Il est difficile de trouver les effets des récentes réformes de la
retraite dans les chiffres: parmi la masse des retraité·es, beaucoup
sont parti·es à la retraite avant. Et beaucoup de choses ont changé. Par
exemple, les femmes arrivent majoritairement à la retraite avec une
carrière complète, la durée de vie active des hommes a diminué, les
coupures de carrière pour chômage sont devenues ordinaires... Pour faire
un réel état des inégalités et de ce que les réformes ont modifié, il
faudrait des études qui ne sont pas financées, disposer de chiffres qui
ne nous sont pas fournis, et éventuellement qui n'existent pas.
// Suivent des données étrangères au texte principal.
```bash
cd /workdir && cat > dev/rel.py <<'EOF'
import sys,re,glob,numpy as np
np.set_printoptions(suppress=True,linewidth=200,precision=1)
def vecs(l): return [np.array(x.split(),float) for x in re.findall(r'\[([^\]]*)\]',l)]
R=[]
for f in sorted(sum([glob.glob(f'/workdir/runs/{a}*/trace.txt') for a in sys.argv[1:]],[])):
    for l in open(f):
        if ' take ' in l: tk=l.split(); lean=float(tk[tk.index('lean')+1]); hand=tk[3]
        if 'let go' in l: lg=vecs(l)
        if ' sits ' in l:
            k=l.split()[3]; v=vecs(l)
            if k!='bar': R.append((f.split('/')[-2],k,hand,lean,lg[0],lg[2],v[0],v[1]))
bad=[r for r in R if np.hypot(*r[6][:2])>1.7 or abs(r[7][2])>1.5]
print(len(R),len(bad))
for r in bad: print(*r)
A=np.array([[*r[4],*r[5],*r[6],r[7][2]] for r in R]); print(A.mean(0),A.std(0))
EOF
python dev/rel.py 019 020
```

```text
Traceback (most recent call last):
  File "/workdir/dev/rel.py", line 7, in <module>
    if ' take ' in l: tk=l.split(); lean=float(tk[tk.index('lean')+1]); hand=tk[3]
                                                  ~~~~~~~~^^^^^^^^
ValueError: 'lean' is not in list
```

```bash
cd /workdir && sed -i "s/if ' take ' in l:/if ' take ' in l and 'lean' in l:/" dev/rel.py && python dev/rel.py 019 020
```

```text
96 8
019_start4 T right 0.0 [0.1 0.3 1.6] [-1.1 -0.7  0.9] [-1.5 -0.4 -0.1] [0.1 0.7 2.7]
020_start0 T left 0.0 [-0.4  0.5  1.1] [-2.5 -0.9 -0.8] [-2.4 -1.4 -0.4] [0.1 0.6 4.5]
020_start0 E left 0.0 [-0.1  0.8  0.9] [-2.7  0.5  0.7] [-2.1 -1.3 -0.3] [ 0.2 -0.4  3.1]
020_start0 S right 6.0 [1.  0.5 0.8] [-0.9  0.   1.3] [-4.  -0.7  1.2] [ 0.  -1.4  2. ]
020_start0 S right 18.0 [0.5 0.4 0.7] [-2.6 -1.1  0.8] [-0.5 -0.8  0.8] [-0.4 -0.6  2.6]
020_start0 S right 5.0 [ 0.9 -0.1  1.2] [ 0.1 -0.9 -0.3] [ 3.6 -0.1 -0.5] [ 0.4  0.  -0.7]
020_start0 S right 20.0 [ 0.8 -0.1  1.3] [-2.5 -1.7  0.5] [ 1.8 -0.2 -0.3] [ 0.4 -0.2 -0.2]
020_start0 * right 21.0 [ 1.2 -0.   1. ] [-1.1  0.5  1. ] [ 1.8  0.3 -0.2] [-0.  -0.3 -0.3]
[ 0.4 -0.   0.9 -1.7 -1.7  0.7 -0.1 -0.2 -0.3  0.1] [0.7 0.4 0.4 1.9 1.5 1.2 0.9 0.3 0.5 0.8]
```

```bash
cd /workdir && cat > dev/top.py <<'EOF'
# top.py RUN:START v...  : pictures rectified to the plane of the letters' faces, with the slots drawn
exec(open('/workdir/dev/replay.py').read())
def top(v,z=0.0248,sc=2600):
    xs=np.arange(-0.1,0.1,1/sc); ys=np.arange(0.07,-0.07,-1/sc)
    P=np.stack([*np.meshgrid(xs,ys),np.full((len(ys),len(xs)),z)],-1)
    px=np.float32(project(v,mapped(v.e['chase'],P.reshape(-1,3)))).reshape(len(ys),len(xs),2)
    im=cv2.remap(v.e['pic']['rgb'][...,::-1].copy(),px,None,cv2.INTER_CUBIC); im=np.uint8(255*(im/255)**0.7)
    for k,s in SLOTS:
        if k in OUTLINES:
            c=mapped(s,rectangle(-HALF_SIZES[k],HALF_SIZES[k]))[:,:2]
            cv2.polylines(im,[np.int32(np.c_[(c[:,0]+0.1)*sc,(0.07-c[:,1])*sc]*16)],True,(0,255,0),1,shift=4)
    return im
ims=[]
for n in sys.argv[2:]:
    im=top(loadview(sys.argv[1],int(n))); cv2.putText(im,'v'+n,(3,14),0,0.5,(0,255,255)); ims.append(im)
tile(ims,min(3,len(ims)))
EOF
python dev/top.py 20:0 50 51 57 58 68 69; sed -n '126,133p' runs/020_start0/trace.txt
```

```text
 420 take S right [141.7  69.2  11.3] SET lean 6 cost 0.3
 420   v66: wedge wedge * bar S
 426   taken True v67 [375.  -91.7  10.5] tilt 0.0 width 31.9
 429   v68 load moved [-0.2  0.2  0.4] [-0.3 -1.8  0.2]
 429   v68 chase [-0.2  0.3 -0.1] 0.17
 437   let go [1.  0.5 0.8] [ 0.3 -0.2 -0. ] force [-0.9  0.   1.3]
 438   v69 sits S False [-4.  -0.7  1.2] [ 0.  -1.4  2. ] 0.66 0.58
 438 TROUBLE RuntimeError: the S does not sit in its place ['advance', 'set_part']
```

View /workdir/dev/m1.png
Mais il
est certain que la situation de la masse des retraité·es va se dégrader.
Source principale: Conseil d'Orientation des Retraites, rapport annuel,
Évolutions et perspectives des retraites en France, juin 2024.
Disponible gratuitement sur internet.
Notes
(1) Le taux de remplacement, c'est le pourcentage que représente la
retraite par rapport à notre dernière année d'activité.
(2) La moitié de la retraite est versée au conjoint, en fait plus
souvent à la conjointe, survivant·e. Mais attention camarades, pour en
bénéficier il faut être marié·e!
(3) L'espérance de vie est la durée moyenne de vie.